Present-day health-information and patient-education material is often limited in its effectiveness by the need to address it to a wide audience. What is generally produced is either a minimal, generic document or a maximal document that tries to provide all the information that might be relevant to someone. But in either case, documents that just don't seem to be addressed to the particular reader are likely to be discounted or ignored, with consequent problems in compliance with prescribed medical regimens, health-related lifestyle improvements, and so on.

The effectiveness of customization
 
However, health educators have recognized that patient-information documents can be much more effective if they are customized for individual readers in accordance with their medical conditions, demographic variables, personality profile, or other relevant factors.

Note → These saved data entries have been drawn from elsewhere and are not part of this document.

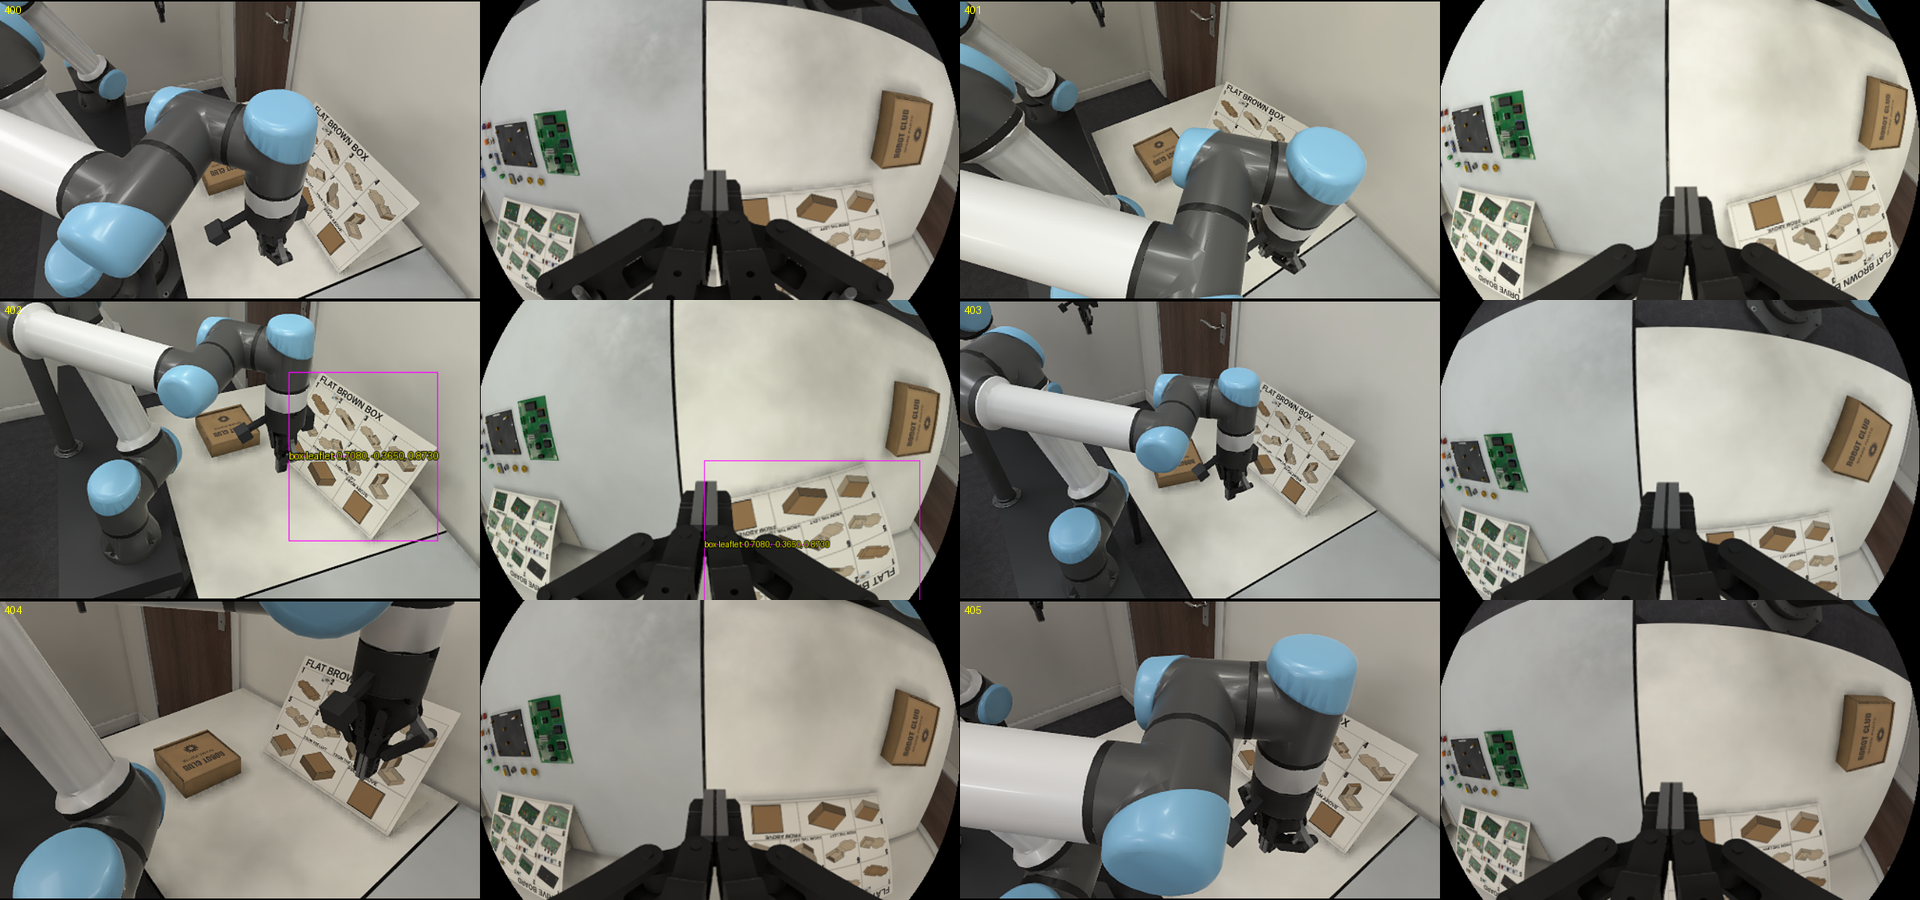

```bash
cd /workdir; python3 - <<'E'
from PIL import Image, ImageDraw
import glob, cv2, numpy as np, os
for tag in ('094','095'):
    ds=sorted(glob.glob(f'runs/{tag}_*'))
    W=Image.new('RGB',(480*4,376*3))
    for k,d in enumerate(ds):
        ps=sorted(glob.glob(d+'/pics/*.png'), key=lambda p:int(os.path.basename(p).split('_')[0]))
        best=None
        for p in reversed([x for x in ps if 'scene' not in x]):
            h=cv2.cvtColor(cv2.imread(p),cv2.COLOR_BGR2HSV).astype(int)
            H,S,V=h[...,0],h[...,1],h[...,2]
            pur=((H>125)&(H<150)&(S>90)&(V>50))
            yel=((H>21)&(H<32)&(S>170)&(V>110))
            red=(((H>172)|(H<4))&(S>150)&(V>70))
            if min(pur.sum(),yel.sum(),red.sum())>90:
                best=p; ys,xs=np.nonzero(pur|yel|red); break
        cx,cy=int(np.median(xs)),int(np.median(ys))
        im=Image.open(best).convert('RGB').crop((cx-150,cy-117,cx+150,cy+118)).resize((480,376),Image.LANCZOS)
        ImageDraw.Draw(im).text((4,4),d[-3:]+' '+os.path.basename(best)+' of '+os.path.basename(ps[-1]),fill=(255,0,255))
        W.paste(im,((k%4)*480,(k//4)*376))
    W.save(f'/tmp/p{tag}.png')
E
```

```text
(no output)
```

But, given all the different factors, the total number of different possible combinations of a particular document can easily be in the tens or hundreds of thousands, impossible to manually produce and distribute.

The need for automated document tailoring
 
What is needed is a natural language generation system for the production of tailored health-information and patient-education documents, that would, on demand, customize a "master document" to the needs of a particular individual. Building such a system is the goal of the HealthDoc project.

A demonstration of a customizable Web page
 
For a more detailed explanation, see our on-line demo of WebbeDoc, an application of the concepts and techniques of HealthDoc, which customizes a Web page describing the HealthDoc project according to a profile of the individual reader.

History
 
The HealthDoc project began in March 1995, following a year of planning, in collaboration with the TechDoc project at Forschungsinstitut für anwendungsorientierte Wissensverarbeitung (FAW), Ulm, Germany (Thomas Rose (director), Dietmar Rösner (former director), and staff). HealthDoc is funded by Technology Ontario and the Information Technology Research Centre.